SIEGEL: Well, Mark DiCamillo of the Field Poll - that actually isn't the formal name of the highly-respected Field Poll in Calfornia.

CAMILLO: California - founded by Mervin Field, and I think he deserves most of that credit.

SIEGEL: Mark, you're the director of the Field Poll in California. Thanks, Mark, for talking with us...

CAMILLO: Thank you.

SIEGEL: ...today. And the news, of course, here is that in the Florida Republican primary, at which there are 57 delegates at stake, John McCain, the Arizona senator, is the winner, and Mitt Romney is running second. They're still counting the votes, and they will be for another - at least another hour or more. But the gap seems to be more than 50,000 votes. Our editor, Ron Elving, is with me. And, Ron, this - should one now say in this very subjective business of reporting on primary campaigns John McCain is now clearly the Republican frontrunner for the nomination?

ELVING: I think you have to say that at this point, Robert. He has the monkey of South Carolina off his back from 2000. He has the sense that he cannot win among Republicans only off his back. This was an event where only Republicans could vote. And while it is a narrow victory, it is a victory over a field that had already been winnowed to people who, it seemed, had McCain hemmed in on several sides. For him to emerge from this is really his most impressive showing as a politician to date.

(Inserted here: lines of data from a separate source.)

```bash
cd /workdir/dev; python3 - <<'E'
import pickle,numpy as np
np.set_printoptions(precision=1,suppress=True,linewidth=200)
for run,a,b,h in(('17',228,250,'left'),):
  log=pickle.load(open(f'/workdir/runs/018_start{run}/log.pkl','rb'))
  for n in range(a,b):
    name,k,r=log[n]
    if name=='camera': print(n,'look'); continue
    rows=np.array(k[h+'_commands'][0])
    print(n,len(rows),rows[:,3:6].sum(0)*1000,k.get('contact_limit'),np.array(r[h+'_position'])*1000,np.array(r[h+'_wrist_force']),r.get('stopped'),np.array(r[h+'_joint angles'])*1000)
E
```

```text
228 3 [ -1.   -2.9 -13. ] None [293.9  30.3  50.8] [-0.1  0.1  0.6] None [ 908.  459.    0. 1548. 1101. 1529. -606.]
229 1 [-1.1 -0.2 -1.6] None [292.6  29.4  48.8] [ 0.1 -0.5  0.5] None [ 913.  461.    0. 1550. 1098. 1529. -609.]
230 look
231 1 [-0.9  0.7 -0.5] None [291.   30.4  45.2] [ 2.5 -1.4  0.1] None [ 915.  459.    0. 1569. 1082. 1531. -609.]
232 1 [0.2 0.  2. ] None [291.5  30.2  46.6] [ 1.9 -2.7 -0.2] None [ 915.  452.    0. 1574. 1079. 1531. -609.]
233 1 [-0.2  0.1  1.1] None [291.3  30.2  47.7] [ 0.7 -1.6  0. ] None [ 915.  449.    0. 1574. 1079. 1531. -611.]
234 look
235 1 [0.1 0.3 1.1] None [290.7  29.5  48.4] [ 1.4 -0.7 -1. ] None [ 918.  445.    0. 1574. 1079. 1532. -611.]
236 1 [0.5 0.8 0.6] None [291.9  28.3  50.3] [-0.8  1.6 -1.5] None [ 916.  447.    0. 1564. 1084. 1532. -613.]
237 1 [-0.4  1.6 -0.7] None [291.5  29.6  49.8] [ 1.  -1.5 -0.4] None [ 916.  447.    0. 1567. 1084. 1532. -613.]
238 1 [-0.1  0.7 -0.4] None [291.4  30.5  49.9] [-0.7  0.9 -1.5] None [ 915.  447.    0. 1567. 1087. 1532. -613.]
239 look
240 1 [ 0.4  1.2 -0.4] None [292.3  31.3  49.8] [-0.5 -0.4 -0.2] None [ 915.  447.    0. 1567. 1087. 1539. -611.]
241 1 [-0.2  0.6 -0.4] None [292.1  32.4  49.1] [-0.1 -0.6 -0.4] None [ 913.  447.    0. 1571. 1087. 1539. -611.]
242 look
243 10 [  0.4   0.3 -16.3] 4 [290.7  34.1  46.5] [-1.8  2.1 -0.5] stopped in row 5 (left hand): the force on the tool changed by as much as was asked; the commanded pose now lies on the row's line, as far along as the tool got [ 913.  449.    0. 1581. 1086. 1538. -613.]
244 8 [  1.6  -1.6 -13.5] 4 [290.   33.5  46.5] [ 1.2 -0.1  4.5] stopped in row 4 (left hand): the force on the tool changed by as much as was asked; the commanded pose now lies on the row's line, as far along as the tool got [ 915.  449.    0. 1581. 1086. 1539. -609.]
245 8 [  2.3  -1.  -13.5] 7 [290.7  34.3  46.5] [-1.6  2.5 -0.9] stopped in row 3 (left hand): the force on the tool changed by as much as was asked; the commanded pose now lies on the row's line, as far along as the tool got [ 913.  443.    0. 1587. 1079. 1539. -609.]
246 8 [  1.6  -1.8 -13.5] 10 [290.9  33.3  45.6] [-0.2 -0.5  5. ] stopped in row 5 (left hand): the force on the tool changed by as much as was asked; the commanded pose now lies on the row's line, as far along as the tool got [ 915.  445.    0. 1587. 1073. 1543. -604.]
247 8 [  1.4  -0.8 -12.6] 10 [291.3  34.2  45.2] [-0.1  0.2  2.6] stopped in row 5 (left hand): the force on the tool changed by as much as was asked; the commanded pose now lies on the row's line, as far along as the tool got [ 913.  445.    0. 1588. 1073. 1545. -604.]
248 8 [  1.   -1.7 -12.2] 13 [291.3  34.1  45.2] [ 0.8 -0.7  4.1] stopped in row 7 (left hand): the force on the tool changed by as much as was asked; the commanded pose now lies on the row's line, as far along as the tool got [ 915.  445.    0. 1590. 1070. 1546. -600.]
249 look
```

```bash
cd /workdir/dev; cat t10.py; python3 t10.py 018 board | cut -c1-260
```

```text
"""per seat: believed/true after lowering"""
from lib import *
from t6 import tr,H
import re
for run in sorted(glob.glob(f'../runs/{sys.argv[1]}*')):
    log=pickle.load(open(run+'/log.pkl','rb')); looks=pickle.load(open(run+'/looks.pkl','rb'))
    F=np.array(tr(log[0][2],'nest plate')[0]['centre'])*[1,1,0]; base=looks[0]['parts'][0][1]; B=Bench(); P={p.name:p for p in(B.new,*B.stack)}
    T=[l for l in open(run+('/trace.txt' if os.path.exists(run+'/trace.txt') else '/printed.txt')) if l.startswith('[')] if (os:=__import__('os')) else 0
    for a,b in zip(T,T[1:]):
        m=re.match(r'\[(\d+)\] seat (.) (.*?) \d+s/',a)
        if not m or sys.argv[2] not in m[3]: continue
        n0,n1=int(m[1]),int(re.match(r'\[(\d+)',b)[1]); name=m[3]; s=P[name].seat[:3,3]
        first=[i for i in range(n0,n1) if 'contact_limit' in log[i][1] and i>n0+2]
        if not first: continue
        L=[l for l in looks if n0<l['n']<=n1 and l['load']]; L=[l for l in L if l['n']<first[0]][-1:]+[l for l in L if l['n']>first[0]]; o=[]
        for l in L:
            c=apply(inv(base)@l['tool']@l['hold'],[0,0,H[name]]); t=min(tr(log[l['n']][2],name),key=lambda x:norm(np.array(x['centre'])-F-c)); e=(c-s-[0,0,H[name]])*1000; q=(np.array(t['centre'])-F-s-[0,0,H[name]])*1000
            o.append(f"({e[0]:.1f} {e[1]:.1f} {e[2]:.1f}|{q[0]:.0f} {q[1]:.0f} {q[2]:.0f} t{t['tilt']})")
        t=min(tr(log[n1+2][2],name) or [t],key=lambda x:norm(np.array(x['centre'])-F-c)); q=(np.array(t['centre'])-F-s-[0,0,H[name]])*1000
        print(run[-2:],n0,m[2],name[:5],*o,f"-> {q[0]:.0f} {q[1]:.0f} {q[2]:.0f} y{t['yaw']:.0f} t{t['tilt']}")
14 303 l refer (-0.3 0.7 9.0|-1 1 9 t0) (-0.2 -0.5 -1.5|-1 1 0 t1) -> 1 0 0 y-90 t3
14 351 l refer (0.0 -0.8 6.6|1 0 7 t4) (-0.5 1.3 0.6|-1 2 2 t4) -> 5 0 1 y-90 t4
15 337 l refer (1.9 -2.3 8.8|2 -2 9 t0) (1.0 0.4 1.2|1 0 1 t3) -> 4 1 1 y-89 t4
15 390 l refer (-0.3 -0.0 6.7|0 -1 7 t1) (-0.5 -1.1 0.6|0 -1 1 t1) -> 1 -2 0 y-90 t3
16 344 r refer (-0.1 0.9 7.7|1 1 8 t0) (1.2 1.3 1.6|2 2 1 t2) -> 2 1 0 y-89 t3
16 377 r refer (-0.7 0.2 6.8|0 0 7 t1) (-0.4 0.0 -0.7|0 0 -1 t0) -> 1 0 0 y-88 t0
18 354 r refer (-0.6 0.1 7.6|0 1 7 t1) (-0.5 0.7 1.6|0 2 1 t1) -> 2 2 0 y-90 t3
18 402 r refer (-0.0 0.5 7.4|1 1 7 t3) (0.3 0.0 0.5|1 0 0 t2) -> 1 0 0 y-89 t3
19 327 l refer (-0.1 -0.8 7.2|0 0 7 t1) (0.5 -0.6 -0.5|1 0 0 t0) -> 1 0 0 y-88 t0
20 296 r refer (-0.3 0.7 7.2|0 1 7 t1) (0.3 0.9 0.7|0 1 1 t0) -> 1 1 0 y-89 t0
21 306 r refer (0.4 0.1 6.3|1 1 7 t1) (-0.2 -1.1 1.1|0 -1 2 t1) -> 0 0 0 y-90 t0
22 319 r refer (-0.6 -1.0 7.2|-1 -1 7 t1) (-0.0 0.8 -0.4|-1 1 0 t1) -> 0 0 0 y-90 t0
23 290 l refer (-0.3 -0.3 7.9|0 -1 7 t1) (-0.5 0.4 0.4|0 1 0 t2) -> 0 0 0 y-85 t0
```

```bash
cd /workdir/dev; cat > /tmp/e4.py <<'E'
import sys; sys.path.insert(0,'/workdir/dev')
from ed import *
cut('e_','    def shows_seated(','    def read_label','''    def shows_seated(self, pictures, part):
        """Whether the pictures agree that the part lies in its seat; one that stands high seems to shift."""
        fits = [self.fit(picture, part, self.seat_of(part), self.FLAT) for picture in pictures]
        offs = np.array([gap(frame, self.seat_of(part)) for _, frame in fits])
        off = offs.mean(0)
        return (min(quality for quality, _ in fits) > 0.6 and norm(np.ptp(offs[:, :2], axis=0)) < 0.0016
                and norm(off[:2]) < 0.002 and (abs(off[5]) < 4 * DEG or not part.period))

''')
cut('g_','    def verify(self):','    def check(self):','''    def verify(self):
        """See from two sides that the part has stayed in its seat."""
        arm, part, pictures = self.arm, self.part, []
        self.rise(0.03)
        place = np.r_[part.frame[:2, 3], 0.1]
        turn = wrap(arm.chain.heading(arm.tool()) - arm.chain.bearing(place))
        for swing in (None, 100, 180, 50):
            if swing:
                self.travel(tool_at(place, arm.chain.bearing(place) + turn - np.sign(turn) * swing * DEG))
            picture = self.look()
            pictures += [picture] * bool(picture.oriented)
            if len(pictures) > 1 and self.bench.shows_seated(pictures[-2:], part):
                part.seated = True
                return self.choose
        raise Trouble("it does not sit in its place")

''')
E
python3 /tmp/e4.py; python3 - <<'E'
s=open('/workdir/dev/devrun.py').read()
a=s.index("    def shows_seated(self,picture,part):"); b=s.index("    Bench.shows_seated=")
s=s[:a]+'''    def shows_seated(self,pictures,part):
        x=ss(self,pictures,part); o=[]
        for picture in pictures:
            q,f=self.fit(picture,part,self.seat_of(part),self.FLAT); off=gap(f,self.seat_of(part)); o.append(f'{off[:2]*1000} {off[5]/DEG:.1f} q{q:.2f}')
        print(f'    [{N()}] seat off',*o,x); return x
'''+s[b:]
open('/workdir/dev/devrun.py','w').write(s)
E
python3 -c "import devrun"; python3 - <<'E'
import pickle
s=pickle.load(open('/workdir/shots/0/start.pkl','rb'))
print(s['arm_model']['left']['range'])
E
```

SIEGEL: His people have remarked that he spends more time fundraising nowadays because there's actually - he can raise funds now, which wasn't the case a while ago. I would assume a couple of big wins - the one in South Carolina, and this bigger win, I suppose, in Florida - makes it much easier for McCain to raise money.

ELVING: In addition to that, there is going to be a series of endorsements. Perhaps Rudy Giuliani, tomorrow, as some people are now reporting, will pull out of the race himself and endorse John McCain. I believe there will be a series of endorsements for John McCain from other figures in the Republican Party. There will be people who are in the establishment, people who are outside, what is sometimes thought of as the Republican establishment - all of them suddenly jumping on the McCain bandwagon.

SIEGEL: And again, to repeat, in the Democratic primary, at which - in which no delegates will be awarded, Hillary Clinton winning with ease, and in fact, winning more votes than anybody else in Florida today. In the Republican primary, which was a field contested by all the major candidates, the winner is John McCain.